Farasoa est maintenant soulagée et peut continuer sa vie normalement. Farasoa est une jeune femme paysanne venant d’une commune rurale de la région Betsiboka. Elle était mariée à 14 ans, et a actuellement deux garçons. Elle travaille de temps en temps avec les membres de sa famille dans les mines d’extraction d’or.

« Actuellement j’ai 19 ans, j’ai eu mon premier enfant à 14 ans et mon accouchement était très difficile car le travail et ma souffrance ont duré 20 heures ». Vu son âge, le retard et la complication de l’accouchement de Farasoa ont entraîné une fistule obstétricale.

« J’ai mené une vie de souffrance à cause de cette fistule obstétricale » confie Farasoa « les gens se sont moqués de moi à cause de l’odeur d’urines en permanence, d’autres faisaient des ironies derrière mon dos. Même mon mari m’a quitté quand j’étais tombée enceinte de notre deuxième enfant ».

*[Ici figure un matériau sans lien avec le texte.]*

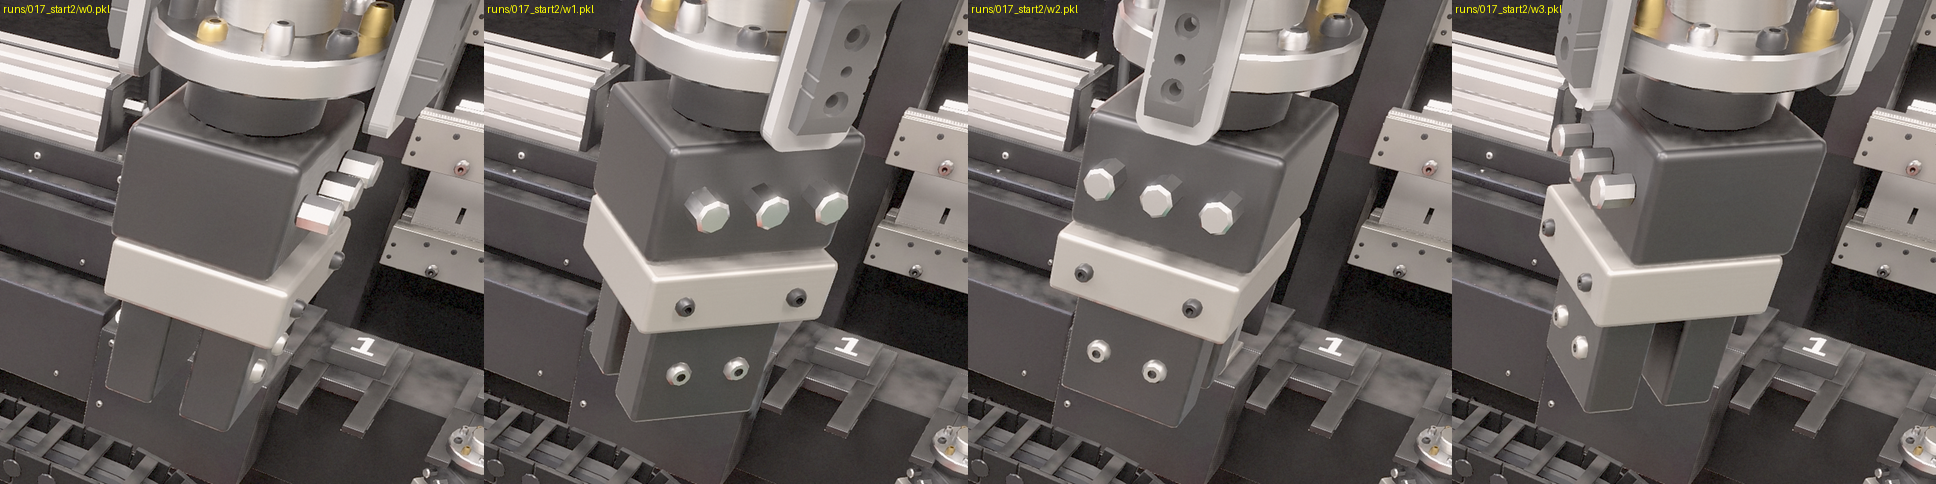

Farasoa et ses deux enfants vivent actuellement avec ses parents. Elle voulait à tout prix trouver une solution à son problème et a souhaitée d’être guérie de cette fistule pour vivre normalement comme les jeunes filles de son âge. Par conséquent, elle s’est rendue à l’hôpital de Maevatanana pour se faire soigner, mais le responsable l’a conseillé et référé de rejoindre le Centre Hospitalier de Référence de District (CHRD) Mahitsy qui prend en charge gratuitement la réparation des femmes victimes de fistule obstétricale.

« Mes parents étaient partants, ils m’ont toujours soutenu et ils voulaient m’accompagner pour se soigner ». C’est une famille d’agriculteur modeste, mais l’espoir d’arriver à Mahitsy pour régler ce problème était au plus haut point. Les membres de la famille travaillent sur le long de la rivière en tamisant la boue de pépite d’or et finalement, ils ont trouvé une somme nécessaire pour le déplacement jusqu’à l’hôpital de Mahitsy. Le mois de juillet, ses parents, sa sœur ainsi que ses enfants avec Farasoa ont rejoint directement à Mahitsy pour guérir Farasoa, malgré le confinement et l’urgence sanitaire actuelle causés par la pandémie de COVID-19. « Presque toute la famille était là pour me soutenir, j’étais soulagée» martèle Farasoa dans l’espoir d’être guérie très bientôt. Ayant une lettre de référence de l’hôpital de Maevatanana, pour son intervention au CHRD de Mahitsy, la famille a pu traverser les différents barrages sanitaires mais, « Nous étions obligés d’être transbordés trois fois pour arriver ici mais cela ne nous a pas empêcher de continuer. Nous avons changé de véhicules de transport à Mahazoma, Maevatanana, Mahatsinjo pour enfin arriver à Mahitsy » Explique le père de Farasoa.   

Farasoa était bien arrivée à l’Hôpital de Mahitsy et le Docteur Lucie est son équipe se sont bien occupés d’elle :

« l’intervention s’est bien passée, Farasoa est libérée de ce fardeau. Elle a également bénéficié de service de planification familiale après sa réparation chirurgicale pour éviter les grossesses non-désirées »

Même devant le contexte de l’urgence sanitaire dû au COVID19, l’opération de réparation de cas de fistule obstétricale continue dans le CHRD Mahitsy, ainsi que dans quinze autres hôpitaux à Madagascar. Ceci est une fructueuse collaboration entre le Ministère de la Santé, les partenaires et appuyée par UNFPA.